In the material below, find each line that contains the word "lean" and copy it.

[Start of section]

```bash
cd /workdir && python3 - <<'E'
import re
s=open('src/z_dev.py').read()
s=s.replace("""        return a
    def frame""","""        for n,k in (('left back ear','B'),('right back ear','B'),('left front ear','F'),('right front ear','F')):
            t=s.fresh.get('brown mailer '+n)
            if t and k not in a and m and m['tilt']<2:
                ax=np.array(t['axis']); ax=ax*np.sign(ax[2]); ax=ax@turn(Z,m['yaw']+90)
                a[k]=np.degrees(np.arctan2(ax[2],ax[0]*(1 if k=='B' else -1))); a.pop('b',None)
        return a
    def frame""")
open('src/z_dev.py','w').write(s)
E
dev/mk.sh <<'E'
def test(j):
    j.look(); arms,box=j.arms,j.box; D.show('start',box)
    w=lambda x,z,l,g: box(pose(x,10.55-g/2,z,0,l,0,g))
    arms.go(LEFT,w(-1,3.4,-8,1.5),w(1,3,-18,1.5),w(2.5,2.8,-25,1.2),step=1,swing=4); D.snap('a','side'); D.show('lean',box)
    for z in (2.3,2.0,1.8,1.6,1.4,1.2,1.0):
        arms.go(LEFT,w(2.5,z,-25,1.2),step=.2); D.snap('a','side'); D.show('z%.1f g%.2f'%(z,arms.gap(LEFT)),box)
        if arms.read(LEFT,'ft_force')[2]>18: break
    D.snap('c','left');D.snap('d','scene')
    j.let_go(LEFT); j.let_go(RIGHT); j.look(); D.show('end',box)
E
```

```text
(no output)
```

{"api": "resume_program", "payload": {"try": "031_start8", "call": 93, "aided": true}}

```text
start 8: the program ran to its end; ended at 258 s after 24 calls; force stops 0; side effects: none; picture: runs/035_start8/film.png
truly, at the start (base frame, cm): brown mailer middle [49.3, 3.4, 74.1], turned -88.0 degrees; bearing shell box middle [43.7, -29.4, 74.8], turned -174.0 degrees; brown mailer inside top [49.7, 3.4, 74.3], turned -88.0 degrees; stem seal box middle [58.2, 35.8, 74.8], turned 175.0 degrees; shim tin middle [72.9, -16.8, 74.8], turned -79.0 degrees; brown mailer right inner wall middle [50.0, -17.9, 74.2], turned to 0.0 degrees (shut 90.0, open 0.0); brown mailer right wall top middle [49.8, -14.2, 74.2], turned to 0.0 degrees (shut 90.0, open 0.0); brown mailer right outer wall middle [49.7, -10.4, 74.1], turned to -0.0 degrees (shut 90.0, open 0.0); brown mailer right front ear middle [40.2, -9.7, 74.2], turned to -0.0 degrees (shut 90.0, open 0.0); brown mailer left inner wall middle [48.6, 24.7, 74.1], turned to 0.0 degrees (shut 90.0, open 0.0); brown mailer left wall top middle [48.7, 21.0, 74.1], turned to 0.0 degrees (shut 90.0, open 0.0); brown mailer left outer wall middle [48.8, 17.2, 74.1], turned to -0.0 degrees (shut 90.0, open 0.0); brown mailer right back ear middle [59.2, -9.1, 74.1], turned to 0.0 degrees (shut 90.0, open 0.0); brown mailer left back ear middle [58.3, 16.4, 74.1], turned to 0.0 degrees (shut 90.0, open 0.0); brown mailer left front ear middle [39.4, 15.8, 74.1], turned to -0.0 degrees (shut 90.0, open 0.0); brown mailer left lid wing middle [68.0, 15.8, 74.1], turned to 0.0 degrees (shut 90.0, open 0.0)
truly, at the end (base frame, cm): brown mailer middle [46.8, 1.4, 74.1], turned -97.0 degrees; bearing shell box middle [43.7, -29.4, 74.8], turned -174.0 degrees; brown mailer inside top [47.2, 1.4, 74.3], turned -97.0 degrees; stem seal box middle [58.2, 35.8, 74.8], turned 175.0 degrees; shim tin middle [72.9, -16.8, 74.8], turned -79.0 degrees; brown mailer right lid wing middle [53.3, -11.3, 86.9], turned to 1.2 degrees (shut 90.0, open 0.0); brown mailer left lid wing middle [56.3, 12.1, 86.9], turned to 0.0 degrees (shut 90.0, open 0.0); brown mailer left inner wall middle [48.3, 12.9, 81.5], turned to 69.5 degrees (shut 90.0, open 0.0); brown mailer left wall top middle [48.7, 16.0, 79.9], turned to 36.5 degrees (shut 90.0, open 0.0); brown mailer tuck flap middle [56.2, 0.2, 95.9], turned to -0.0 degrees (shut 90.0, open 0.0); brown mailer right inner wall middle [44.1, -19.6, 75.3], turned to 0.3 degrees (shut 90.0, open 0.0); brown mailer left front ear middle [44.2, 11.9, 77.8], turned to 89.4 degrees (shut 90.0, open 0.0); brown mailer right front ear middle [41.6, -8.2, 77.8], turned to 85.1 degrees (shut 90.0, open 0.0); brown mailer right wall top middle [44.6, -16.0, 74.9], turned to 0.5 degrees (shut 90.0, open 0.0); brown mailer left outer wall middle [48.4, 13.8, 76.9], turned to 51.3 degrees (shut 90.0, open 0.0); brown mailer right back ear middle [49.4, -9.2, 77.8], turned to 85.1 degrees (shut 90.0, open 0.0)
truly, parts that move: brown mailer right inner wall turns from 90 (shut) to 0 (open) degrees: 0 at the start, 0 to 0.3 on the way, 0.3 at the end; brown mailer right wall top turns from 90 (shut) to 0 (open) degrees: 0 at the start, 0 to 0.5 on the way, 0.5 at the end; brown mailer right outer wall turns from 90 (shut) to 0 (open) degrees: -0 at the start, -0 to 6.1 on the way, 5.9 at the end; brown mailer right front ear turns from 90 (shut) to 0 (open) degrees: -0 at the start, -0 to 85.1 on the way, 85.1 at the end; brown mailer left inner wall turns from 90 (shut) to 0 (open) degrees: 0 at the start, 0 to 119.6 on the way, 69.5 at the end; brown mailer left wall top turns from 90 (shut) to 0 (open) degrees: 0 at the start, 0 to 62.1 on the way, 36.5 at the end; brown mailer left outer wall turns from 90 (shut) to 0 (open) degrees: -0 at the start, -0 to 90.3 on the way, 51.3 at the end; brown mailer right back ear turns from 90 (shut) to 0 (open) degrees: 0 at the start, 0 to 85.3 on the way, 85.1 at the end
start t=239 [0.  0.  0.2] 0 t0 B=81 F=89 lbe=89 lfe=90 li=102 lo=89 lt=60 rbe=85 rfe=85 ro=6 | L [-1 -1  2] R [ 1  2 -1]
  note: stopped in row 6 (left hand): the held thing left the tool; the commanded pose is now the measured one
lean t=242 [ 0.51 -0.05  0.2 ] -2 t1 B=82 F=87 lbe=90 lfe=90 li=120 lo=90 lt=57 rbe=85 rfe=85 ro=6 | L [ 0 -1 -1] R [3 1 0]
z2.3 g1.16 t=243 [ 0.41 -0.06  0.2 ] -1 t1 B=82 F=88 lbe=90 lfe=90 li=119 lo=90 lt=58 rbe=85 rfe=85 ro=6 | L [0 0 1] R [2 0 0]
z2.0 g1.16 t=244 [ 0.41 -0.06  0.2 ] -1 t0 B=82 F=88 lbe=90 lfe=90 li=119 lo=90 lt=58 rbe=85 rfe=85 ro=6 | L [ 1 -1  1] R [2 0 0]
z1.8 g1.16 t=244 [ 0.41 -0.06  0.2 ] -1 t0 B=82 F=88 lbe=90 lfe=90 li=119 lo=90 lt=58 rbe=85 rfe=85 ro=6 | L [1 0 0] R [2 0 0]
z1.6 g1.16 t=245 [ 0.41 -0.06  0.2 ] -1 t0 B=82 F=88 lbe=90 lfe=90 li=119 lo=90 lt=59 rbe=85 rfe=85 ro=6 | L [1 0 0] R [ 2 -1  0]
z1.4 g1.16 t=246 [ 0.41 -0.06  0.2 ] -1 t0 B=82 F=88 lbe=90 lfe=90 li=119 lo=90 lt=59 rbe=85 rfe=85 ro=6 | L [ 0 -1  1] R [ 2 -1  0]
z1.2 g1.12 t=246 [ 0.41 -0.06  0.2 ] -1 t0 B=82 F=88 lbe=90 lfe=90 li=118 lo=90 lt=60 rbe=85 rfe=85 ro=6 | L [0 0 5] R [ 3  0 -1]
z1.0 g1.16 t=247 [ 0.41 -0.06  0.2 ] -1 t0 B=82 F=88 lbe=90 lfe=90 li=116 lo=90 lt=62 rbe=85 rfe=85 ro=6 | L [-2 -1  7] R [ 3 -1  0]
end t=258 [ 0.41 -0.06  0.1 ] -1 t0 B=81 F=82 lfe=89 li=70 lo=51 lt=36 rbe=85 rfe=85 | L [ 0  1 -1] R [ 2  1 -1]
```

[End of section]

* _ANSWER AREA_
    arms.go(LEFT,w(-1,3.4,-8,1.5),w(1,3,-18,1.5),w(2.5,2.8,-25,1.2),step=1,swing=4); D.snap('a','side'); D.show('lean',box)
lean t=242 [ 0.51 -0.05  0.2 ] -2 t1 B=82 F=87 lbe=90 lfe=90 li=120 lo=90 lt=57 rbe=85 rfe=85 ro=6 | L [ 0 -1 -1] R [3 1 0]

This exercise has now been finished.